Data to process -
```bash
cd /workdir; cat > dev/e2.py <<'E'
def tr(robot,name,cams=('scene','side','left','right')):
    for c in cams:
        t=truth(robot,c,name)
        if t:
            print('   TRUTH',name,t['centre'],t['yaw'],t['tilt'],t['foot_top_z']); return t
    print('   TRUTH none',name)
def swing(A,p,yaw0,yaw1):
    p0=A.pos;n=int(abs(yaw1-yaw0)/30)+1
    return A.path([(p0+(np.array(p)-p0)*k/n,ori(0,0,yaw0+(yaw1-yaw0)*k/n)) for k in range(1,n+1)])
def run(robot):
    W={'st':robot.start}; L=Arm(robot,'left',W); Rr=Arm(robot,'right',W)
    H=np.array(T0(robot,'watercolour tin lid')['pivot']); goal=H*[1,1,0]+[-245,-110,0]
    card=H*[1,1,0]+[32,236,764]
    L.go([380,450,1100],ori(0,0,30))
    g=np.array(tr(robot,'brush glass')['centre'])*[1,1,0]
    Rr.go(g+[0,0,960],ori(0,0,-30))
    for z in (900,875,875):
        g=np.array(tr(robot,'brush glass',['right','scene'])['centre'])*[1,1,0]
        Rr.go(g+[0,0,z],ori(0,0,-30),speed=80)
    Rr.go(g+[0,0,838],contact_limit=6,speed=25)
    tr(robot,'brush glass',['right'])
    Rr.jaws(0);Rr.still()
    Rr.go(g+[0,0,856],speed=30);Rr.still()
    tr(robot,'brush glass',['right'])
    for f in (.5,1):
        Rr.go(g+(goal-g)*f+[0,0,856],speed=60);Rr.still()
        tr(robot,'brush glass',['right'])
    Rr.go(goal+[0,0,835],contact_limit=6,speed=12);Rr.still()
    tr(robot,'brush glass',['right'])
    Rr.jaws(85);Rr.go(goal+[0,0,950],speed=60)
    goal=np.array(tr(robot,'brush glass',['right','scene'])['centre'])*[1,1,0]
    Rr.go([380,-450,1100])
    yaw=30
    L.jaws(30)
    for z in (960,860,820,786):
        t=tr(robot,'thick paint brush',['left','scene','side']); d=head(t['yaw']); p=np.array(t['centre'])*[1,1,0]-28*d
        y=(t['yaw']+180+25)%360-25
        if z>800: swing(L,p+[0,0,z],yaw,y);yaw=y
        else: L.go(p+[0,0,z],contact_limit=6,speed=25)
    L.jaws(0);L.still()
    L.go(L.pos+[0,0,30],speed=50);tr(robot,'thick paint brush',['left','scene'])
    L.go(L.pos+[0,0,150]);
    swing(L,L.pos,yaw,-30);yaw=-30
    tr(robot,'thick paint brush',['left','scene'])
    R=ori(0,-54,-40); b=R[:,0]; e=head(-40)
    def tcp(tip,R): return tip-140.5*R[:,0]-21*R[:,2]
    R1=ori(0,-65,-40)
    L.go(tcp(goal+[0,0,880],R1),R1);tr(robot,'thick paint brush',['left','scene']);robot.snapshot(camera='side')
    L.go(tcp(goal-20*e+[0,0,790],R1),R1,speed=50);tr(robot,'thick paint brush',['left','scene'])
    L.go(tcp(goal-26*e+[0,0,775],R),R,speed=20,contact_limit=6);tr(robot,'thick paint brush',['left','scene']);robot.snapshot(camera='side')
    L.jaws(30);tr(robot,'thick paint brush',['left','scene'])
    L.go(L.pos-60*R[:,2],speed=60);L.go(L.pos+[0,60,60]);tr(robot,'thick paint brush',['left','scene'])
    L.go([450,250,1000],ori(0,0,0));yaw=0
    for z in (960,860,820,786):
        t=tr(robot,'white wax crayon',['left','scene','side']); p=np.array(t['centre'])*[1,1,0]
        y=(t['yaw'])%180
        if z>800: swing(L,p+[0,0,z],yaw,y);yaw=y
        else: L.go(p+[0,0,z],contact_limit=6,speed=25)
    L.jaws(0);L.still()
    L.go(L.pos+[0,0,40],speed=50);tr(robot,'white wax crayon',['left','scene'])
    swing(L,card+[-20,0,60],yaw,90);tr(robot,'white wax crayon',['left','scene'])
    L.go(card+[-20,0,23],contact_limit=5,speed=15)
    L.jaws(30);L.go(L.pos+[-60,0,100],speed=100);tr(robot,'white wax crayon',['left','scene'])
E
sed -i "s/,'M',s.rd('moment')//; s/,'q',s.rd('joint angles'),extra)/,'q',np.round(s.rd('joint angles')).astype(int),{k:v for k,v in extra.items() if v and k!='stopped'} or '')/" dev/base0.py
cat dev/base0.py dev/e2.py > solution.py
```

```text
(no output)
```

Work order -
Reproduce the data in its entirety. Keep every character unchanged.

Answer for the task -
```bash
cd /workdir; cat > dev/e2.py <<'E'
def tr(robot,name,cams=('scene','side','left','right')):
    for c in cams:
        t=truth(robot,c,name)
        if t:
            print('   TRUTH',name,t['centre'],t['yaw'],t['tilt'],t['foot_top_z']); return t
    print('   TRUTH none',name)
def swing(A,p,yaw0,yaw1):
    p0=A.pos;n=int(abs(yaw1-yaw0)/30)+1
    return A.path([(p0+(np.array(p)-p0)*k/n,ori(0,0,yaw0+(yaw1-yaw0)*k/n)) for k in range(1,n+1)])
def run(robot):
    W={'st':robot.start}; L=Arm(robot,'left',W); Rr=Arm(robot,'right',W)
    H=np.array(T0(robot,'watercolour tin lid')['pivot']); goal=H*[1,1,0]+[-245,-110,0]
    card=H*[1,1,0]+[32,236,764]
    L.go([380,450,1100],ori(0,0,30))
    g=np.array(tr(robot,'brush glass')['centre'])*[1,1,0]
    Rr.go(g+[0,0,960],ori(0,0,-30))
    for z in (900,875,875):
        g=np.array(tr(robot,'brush glass',['right','scene'])['centre'])*[1,1,0]
        Rr.go(g+[0,0,z],ori(0,0,-30),speed=80)
    Rr.go(g+[0,0,838],contact_limit=6,speed=25)
    tr(robot,'brush glass',['right'])
    Rr.jaws(0);Rr.still()
    Rr.go(g+[0,0,856],speed=30);Rr.still()
    tr(robot,'brush glass',['right'])
    for f in (.5,1):
        Rr.go(g+(goal-g)*f+[0,0,856],speed=60);Rr.still()
        tr(robot,'brush glass',['right'])
    Rr.go(goal+[0,0,835],contact_limit=6,speed=12);Rr.still()
    tr(robot,'brush glass',['right'])
    Rr.jaws(85);Rr.go(goal+[0,0,950],speed=60)
    goal=np.array(tr(robot,'brush glass',['right','scene'])['centre'])*[1,1,0]
    Rr.go([380,-450,1100])
    yaw=30
    L.jaws(30)
    for z in (960,860,820,786):
        t=tr(robot,'thick paint brush',['left','scene','side']); d=head(t['yaw']); p=np.array(t['centre'])*[1,1,0]-28*d
        y=(t['yaw']+180+25)%360-25
        if z>800: swing(L,p+[0,0,z],yaw,y);yaw=y
        else: L.go(p+[0,0,z],contact_limit=6,speed=25)
    L.jaws(0);L.still()
    L.go(L.pos+[0,0,30],speed=50);tr(robot,'thick paint brush',['left','scene'])
    L.go(L.pos+[0,0,150]);
    swing(L,L.pos,yaw,-30);yaw=-30
    tr(robot,'thick paint brush',['left','scene'])
    R=ori(0,-54,-40); b=R[:,0]; e=head(-40)
    def tcp(tip,R): return tip-140.5*R[:,0]-21*R[:,2]
    R1=ori(0,-65,-40)
    L.go(tcp(goal+[0,0,880],R1),R1);tr(robot,'thick paint brush',['left','scene']);robot.snapshot(camera='side')
    L.go(tcp(goal-20*e+[0,0,790],R1),R1,speed=50);tr(robot,'thick paint brush',['left','scene'])
    L.go(tcp(goal-26*e+[0,0,775],R),R,speed=20,contact_limit=6);tr(robot,'thick paint brush',['left','scene']);robot.snapshot(camera='side')
    L.jaws(30);tr(robot,'thick paint brush',['left','scene'])
    L.go(L.pos-60*R[:,2],speed=60);L.go(L.pos+[0,60,60]);tr(robot,'thick paint brush',['left','scene'])
    L.go([450,250,1000],ori(0,0,0));yaw=0
    for z in (960,860,820,786):
        t=tr(robot,'white wax crayon',['left','scene','side']); p=np.array(t['centre'])*[1,1,0]
        y=(t['yaw'])%180
        if z>800: swing(L,p+[0,0,z],yaw,y);yaw=y
        else: L.go(p+[0,0,z],contact_limit=6,speed=25)
    L.jaws(0);L.still()
    L.go(L.pos+[0,0,40],speed=50);tr(robot,'white wax crayon',['left','scene'])
    swing(L,card+[-20,0,60],yaw,90);tr(robot,'white wax crayon',['left','scene'])
    L.go(card+[-20,0,23],contact_limit=5,speed=15)
    L.jaws(30);L.go(L.pos+[-60,0,100],speed=100);tr(robot,'white wax crayon',['left','scene'])
E
sed -i "s/,'M',s.rd('moment')//; s/,'q',s.rd('joint angles'),extra)/,'q',np.round(s.rd('joint angles')).astype(int),{k:v for k,v in extra.items() if v and k!='stopped'} or '')/" dev/base0.py
cat dev/base0.py dev/e2.py > solution.py
```

```text
(no output)
```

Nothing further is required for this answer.